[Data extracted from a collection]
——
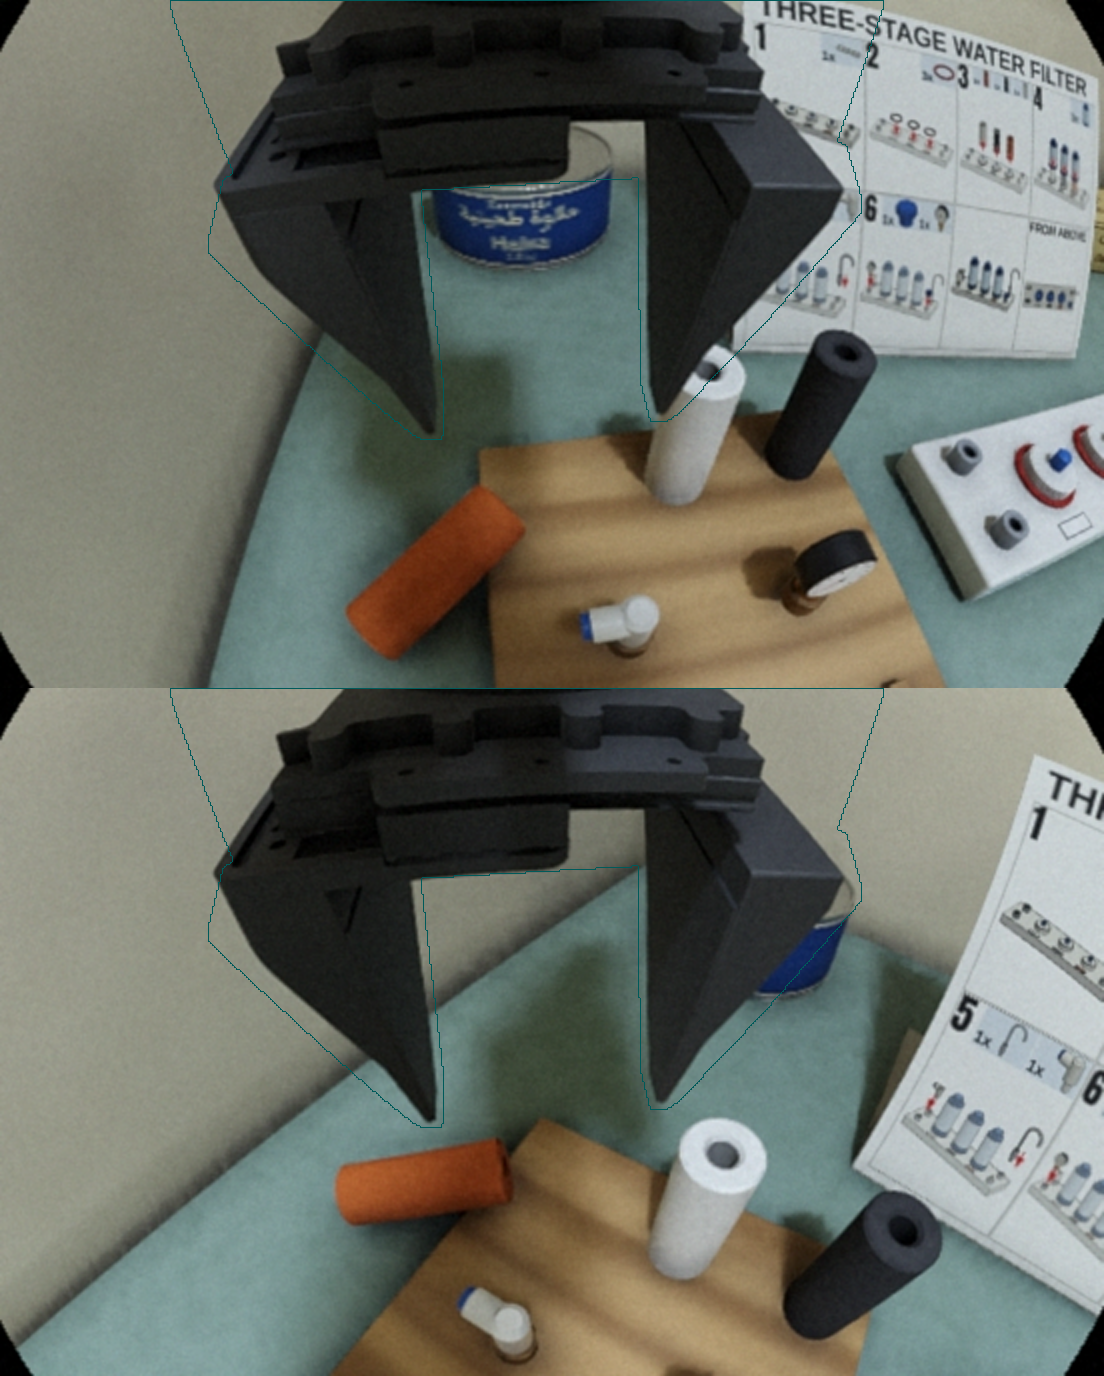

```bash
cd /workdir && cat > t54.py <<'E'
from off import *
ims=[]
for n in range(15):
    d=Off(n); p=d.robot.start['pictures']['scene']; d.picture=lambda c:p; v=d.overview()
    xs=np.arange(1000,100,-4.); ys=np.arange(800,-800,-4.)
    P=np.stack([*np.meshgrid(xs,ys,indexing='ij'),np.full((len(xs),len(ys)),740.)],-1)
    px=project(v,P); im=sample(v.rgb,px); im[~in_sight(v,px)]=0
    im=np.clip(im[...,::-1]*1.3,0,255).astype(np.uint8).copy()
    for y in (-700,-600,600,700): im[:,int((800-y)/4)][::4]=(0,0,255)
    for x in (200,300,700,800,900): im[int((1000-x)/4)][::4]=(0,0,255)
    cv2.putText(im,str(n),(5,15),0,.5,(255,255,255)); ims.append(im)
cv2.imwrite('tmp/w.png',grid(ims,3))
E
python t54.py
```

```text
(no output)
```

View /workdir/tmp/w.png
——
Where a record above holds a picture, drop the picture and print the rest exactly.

```bash
cd /workdir && cat > t54.py <<'E'
from off import *
ims=[]
for n in range(15):
    d=Off(n); p=d.robot.start['pictures']['scene']; d.picture=lambda c:p; v=d.overview()
    xs=np.arange(1000,100,-4.); ys=np.arange(800,-800,-4.)
    P=np.stack([*np.meshgrid(xs,ys,indexing='ij'),np.full((len(xs),len(ys)),740.)],-1)
    px=project(v,P); im=sample(v.rgb,px); im[~in_sight(v,px)]=0
    im=np.clip(im[...,::-1]*1.3,0,255).astype(np.uint8).copy()
    for y in (-700,-600,600,700): im[:,int((800-y)/4)][::4]=(0,0,255)
    for x in (200,300,700,800,900): im[int((1000-x)/4)][::4]=(0,0,255)
    cv2.putText(im,str(n),(5,15),0,.5,(255,255,255)); ims.append(im)
cv2.imwrite('tmp/w.png',grid(ims,3))
E
python t54.py
```

```text
(no output)
```

View /workdir/tmp/w.png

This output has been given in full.